A colleague stood up during my Lunch and Learn session on AI maturity self-assessment. He’s been working with AI for a year and a half. He watches people online share prompt tricks that he figured out long ago. He sees names being given to practices he thought were just how things worked.

I get it.

AI accelerates my output, but I’m not sitting with the lessons long enough to internalize them. I find blog posts I wrote months ago with answers I’ve re-discovered.

Faster does not equal deeper learning.

The Trick That Was Never New

He mentioned seeing people share the number one trick to make prompts better. His reaction was that he’d been doing that a year and a half ago. What do you mean the number one trick? Are you just coming up with it now?

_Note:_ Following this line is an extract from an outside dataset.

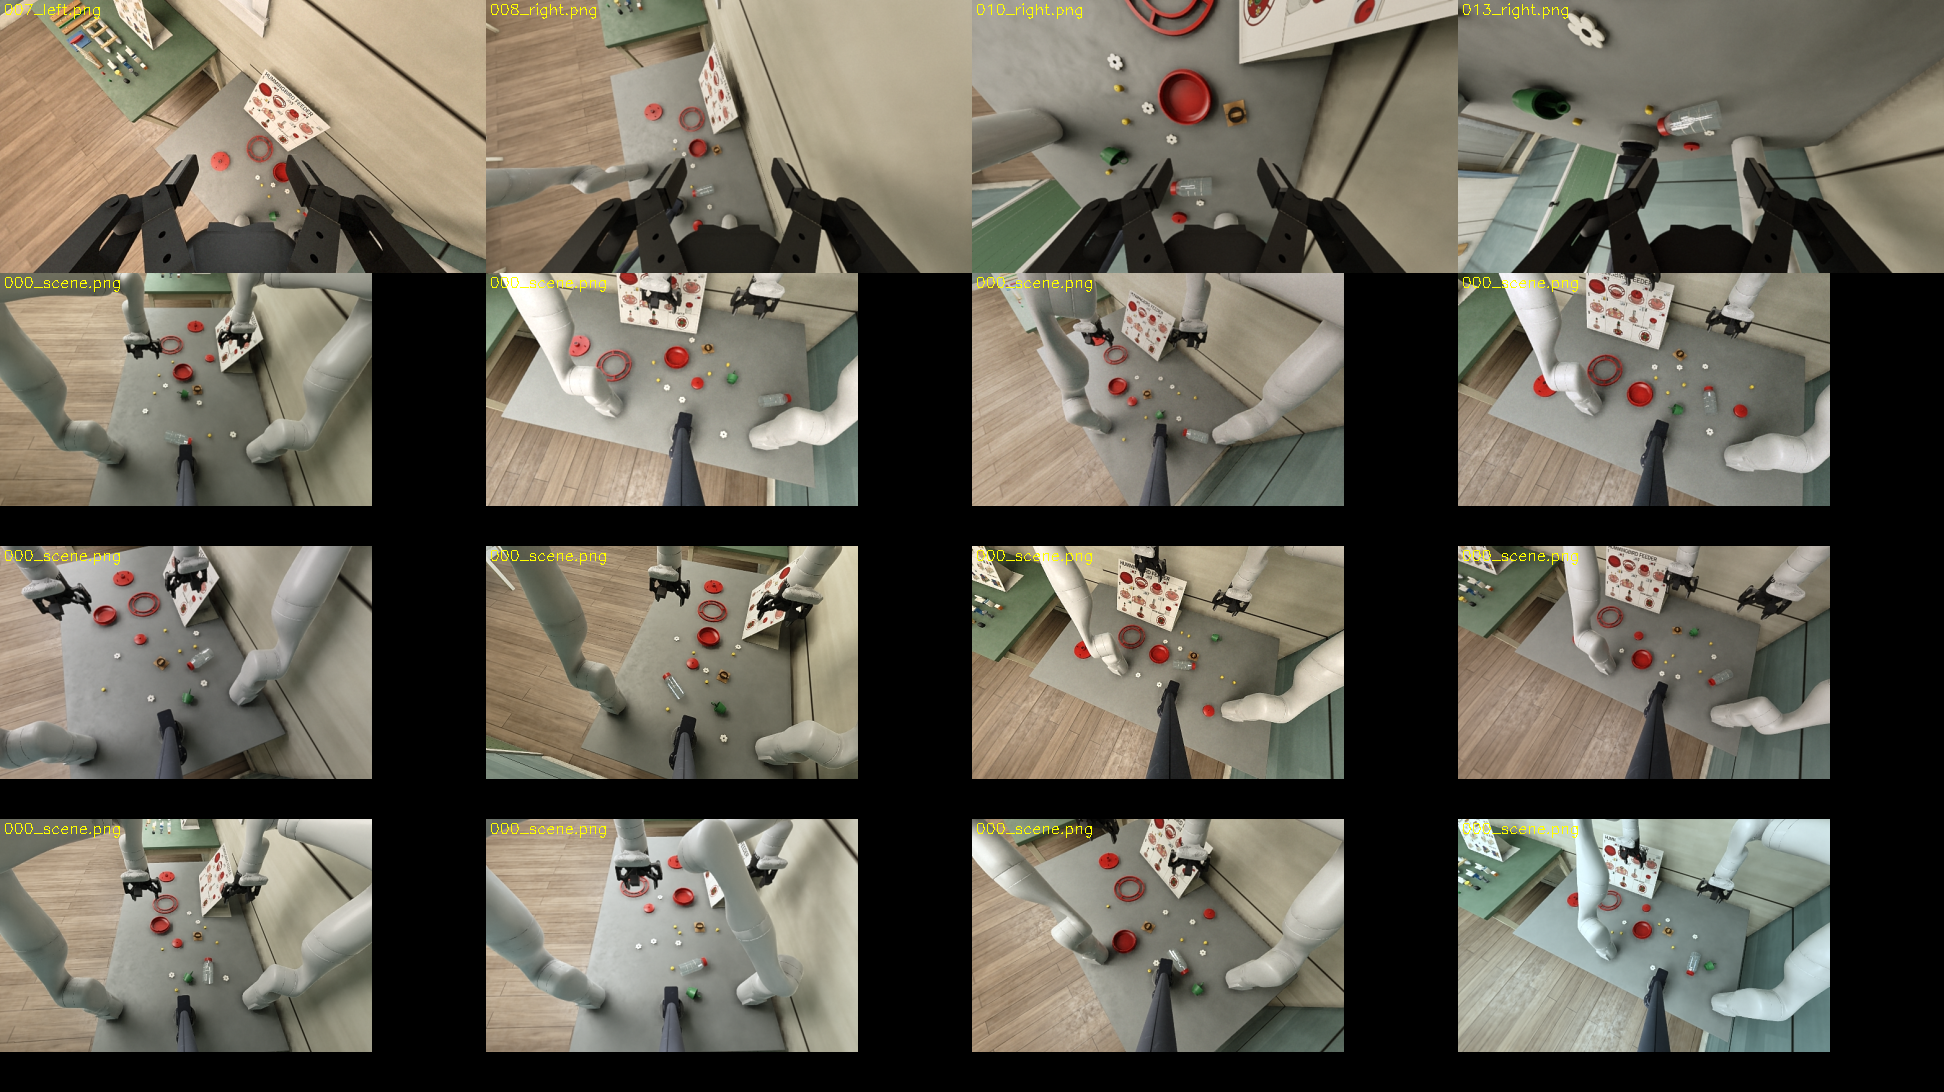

Then people start putting names to things. He didn’t realize we had names for these practices. That’s just how it’s supposed to work. The names keep changing anyway.

One name that stuck with him was cognitive surrender. That has real meaning. We’re surrendering some cognitive load to AI. We love it because we don’t have to think about certain details. He’s a pragmatic person who appreciates not worrying about details.

There’s a cost to that surrender.

The Head-Banging You Cannot Skip

He pointed out something important. He’s a high pragmatist type. He loves that AI saves him from thinking about details. He also noted that he’s banged his head against brick walls for the last 30 to 40 years.

Some stuff is built in from that experience that somebody coming out of school doesn’t have. They need a little head-banging too. He doesn’t want anybody to have pain, but there are certain things you have to go through.

You’re just not going to get some of it right.

AI can accelerate the output, but it cannot accelerate the internalization that comes from struggle. The lessons you learn from banging your head against a wall take time to settle. When AI removes the struggle, it also removes the settling time.

Finding Your Own Old Posts

I’ve experienced this myself. I’ll be working on something, feeling stuck, and then I search my own blog. There it is. A post I wrote six months ago with exactly the insight I need. I’d forgotten I ever had that insight.

The pace of AI-assisted work means I’m always moving to the next thing. I don’t sit with the insight long enough for it to become part of my mental toolkit. I write it down, publish it, and move on. The insight is captured externally but not internalized deeply.

AI helps me produce more. More code, more writing, more features. The learning per unit of time might not be increasing. It might even be decreasing.

Naming the Tension

His comment about cognitive surrender stuck with me. We are surrendering cognitive load to AI. That’s not inherently bad. We need to be honest about what we’re surrendering.

We’re surrendering struggle. We’re surrendering the time it takes for lessons to settle. We’re surrendering the repetition that builds intuition.

The pace problem is that we’re trading depth for speed. We’re getting more done, but we’re not becoming deeper thinkers in proportion to our output.

I need to build in deliberate pauses. I need to revisit my own writing. I need to sit with insights longer before rushing to the next thing.

The AI acceleration is real and valuable, but it needs to be balanced with deliberate slowness.

Faster output does not mean faster learning.